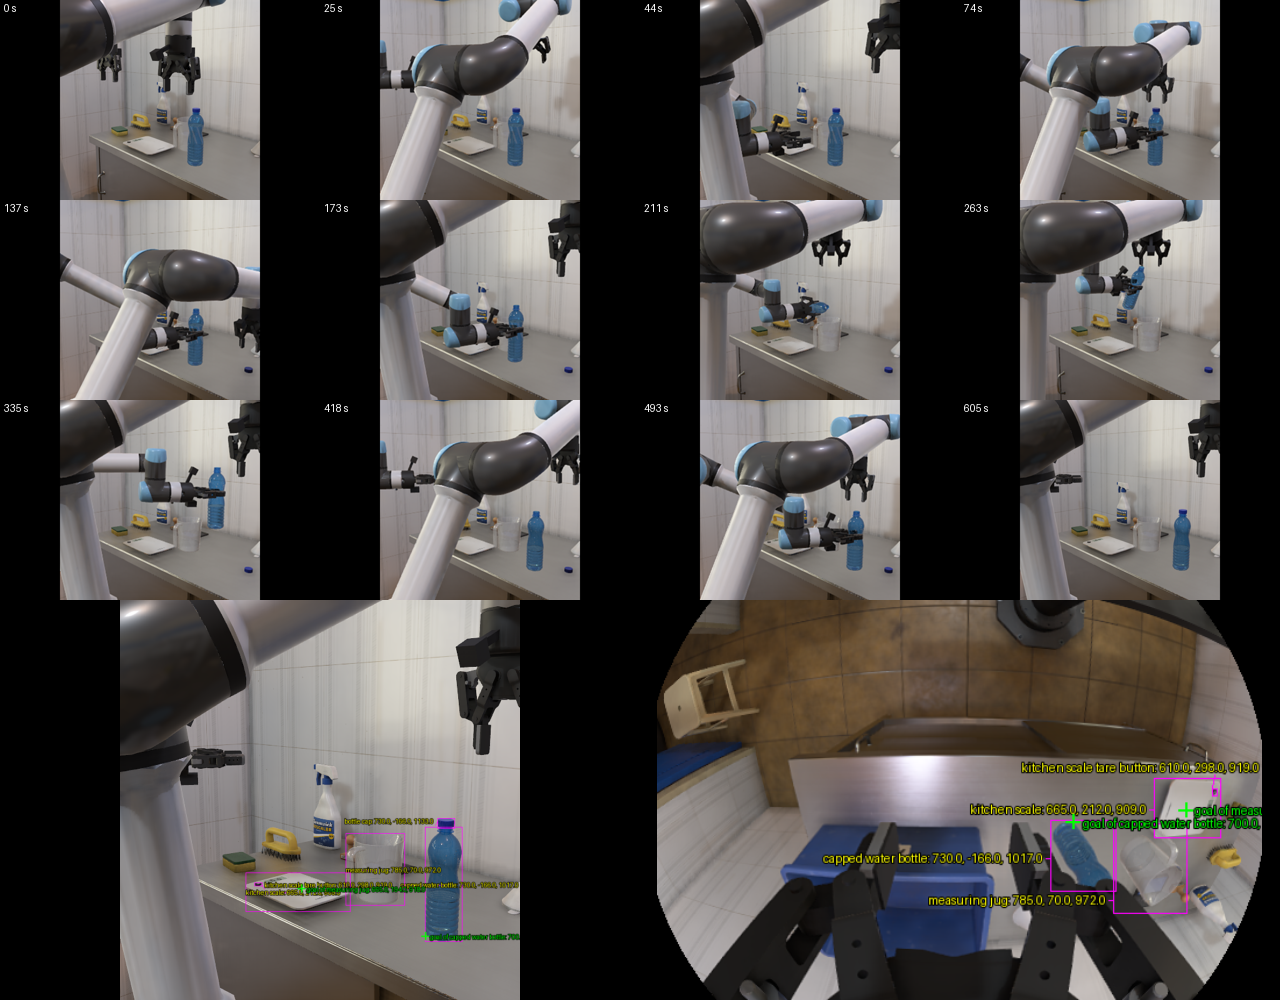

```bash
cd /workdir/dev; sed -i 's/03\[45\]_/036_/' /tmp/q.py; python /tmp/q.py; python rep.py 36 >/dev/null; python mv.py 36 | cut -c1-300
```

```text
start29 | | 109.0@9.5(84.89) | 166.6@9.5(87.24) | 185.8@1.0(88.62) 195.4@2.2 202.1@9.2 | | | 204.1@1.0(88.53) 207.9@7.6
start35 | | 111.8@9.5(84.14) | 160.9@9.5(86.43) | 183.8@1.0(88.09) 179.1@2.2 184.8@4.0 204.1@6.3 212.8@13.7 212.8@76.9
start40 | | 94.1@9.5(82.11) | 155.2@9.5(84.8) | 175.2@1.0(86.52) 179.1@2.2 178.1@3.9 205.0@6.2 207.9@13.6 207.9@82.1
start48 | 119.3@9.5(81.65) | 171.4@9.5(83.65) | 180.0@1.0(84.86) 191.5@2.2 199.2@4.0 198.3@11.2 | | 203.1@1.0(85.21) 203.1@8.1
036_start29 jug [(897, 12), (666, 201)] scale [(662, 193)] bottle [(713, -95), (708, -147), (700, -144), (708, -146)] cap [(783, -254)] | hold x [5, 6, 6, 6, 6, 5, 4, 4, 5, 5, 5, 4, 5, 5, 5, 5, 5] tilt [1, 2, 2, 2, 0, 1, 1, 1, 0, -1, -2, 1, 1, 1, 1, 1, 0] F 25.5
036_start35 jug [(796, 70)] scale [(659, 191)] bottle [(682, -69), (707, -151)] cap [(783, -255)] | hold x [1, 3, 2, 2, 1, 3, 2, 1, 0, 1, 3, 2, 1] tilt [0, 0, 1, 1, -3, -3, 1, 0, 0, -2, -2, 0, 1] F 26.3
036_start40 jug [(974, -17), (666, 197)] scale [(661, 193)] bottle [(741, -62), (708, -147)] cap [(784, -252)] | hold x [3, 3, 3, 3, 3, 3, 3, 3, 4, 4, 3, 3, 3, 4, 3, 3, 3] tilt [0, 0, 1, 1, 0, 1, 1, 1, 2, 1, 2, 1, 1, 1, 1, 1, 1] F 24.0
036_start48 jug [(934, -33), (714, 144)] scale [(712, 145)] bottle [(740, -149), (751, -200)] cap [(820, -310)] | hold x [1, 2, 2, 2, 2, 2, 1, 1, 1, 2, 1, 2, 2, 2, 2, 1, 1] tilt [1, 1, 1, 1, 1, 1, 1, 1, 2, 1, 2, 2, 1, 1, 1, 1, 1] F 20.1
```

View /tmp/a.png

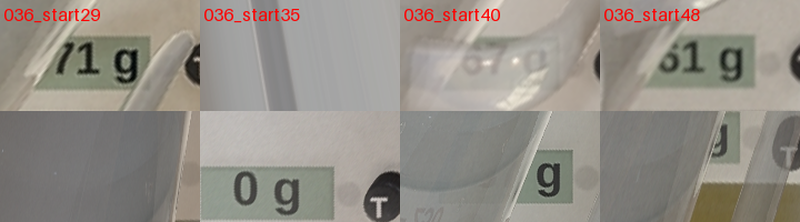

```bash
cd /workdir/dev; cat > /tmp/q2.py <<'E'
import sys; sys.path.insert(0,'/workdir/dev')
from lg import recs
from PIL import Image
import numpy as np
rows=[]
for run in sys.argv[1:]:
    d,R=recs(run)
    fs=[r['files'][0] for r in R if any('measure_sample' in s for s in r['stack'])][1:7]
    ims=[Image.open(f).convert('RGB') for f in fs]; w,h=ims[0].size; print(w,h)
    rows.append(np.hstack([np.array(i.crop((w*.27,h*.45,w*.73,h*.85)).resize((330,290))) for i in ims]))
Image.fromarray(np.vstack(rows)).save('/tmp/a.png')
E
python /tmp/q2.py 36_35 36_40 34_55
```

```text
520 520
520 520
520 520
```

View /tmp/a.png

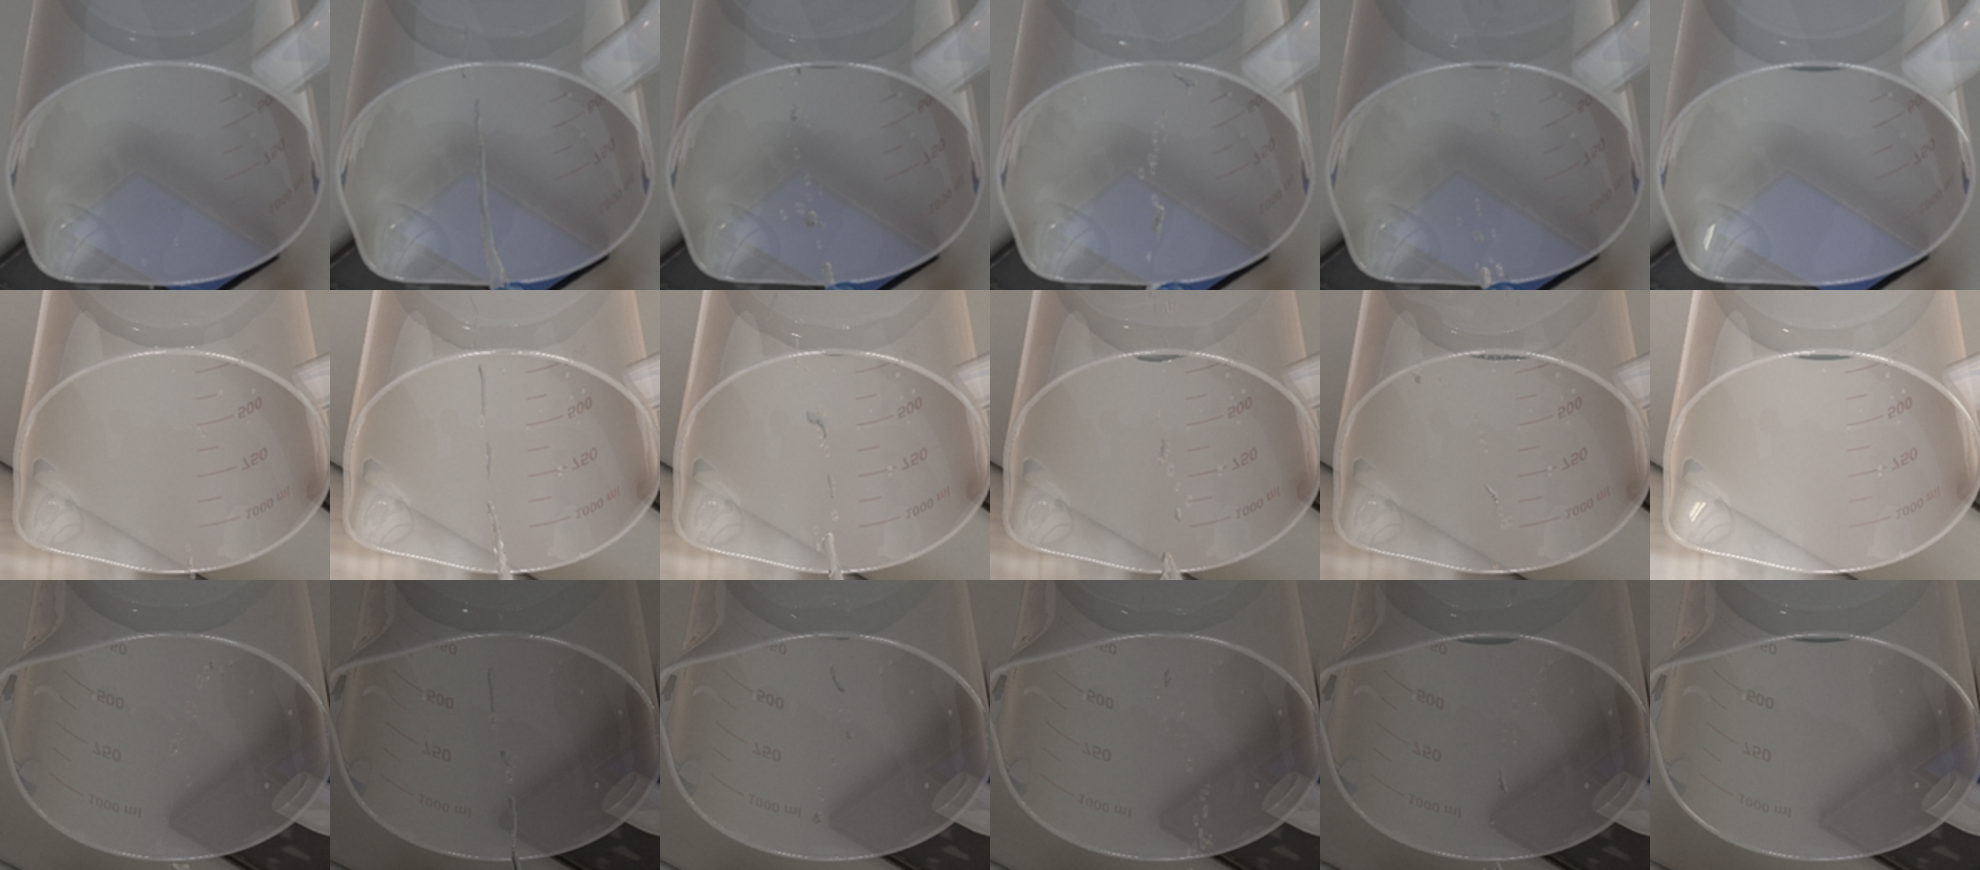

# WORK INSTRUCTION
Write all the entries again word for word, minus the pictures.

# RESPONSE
```bash
cd /workdir/dev; sed -i 's/03\[45\]_/036_/' /tmp/q.py; python /tmp/q.py; python rep.py 36 >/dev/null; python mv.py 36 | cut -c1-300
```

```text
start29 | | 109.0@9.5(84.89) | 166.6@9.5(87.24) | 185.8@1.0(88.62) 195.4@2.2 202.1@9.2 | | | 204.1@1.0(88.53) 207.9@7.6
start35 | | 111.8@9.5(84.14) | 160.9@9.5(86.43) | 183.8@1.0(88.09) 179.1@2.2 184.8@4.0 204.1@6.3 212.8@13.7 212.8@76.9
start40 | | 94.1@9.5(82.11) | 155.2@9.5(84.8) | 175.2@1.0(86.52) 179.1@2.2 178.1@3.9 205.0@6.2 207.9@13.6 207.9@82.1
start48 | 119.3@9.5(81.65) | 171.4@9.5(83.65) | 180.0@1.0(84.86) 191.5@2.2 199.2@4.0 198.3@11.2 | | 203.1@1.0(85.21) 203.1@8.1
036_start29 jug [(897, 12), (666, 201)] scale [(662, 193)] bottle [(713, -95), (708, -147), (700, -144), (708, -146)] cap [(783, -254)] | hold x [5, 6, 6, 6, 6, 5, 4, 4, 5, 5, 5, 4, 5, 5, 5, 5, 5] tilt [1, 2, 2, 2, 0, 1, 1, 1, 0, -1, -2, 1, 1, 1, 1, 1, 0] F 25.5
036_start35 jug [(796, 70)] scale [(659, 191)] bottle [(682, -69), (707, -151)] cap [(783, -255)] | hold x [1, 3, 2, 2, 1, 3, 2, 1, 0, 1, 3, 2, 1] tilt [0, 0, 1, 1, -3, -3, 1, 0, 0, -2, -2, 0, 1] F 26.3
036_start40 jug [(974, -17), (666, 197)] scale [(661, 193)] bottle [(741, -62), (708, -147)] cap [(784, -252)] | hold x [3, 3, 3, 3, 3, 3, 3, 3, 4, 4, 3, 3, 3, 4, 3, 3, 3] tilt [0, 0, 1, 1, 0, 1, 1, 1, 2, 1, 2, 1, 1, 1, 1, 1, 1] F 24.0
036_start48 jug [(934, -33), (714, 144)] scale [(712, 145)] bottle [(740, -149), (751, -200)] cap [(820, -310)] | hold x [1, 2, 2, 2, 2, 2, 1, 1, 1, 2, 1, 2, 2, 2, 2, 1, 1] tilt [1, 1, 1, 1, 1, 1, 1, 1, 2, 1, 2, 2, 1, 1, 1, 1, 1] F 20.1
```

View /tmp/a.png


```bash
cd /workdir/dev; cat > /tmp/q2.py <<'E'
import sys; sys.path.insert(0,'/workdir/dev')
from lg import recs
from PIL import Image
import numpy as np
rows=[]
for run in sys.argv[1:]:
    d,R=recs(run)
    fs=[r['files'][0] for r in R if any('measure_sample' in s for s in r['stack'])][1:7]
    ims=[Image.open(f).convert('RGB') for f in fs]; w,h=ims[0].size; print(w,h)
    rows.append(np.hstack([np.array(i.crop((w*.27,h*.45,w*.73,h*.85)).resize((330,290))) for i in ims]))
Image.fromarray(np.vstack(rows)).save('/tmp/a.png')
E
python /tmp/q2.py 36_35 36_40 34_55
```

```text
520 520
520 520
520 520
```

View /tmp/a.png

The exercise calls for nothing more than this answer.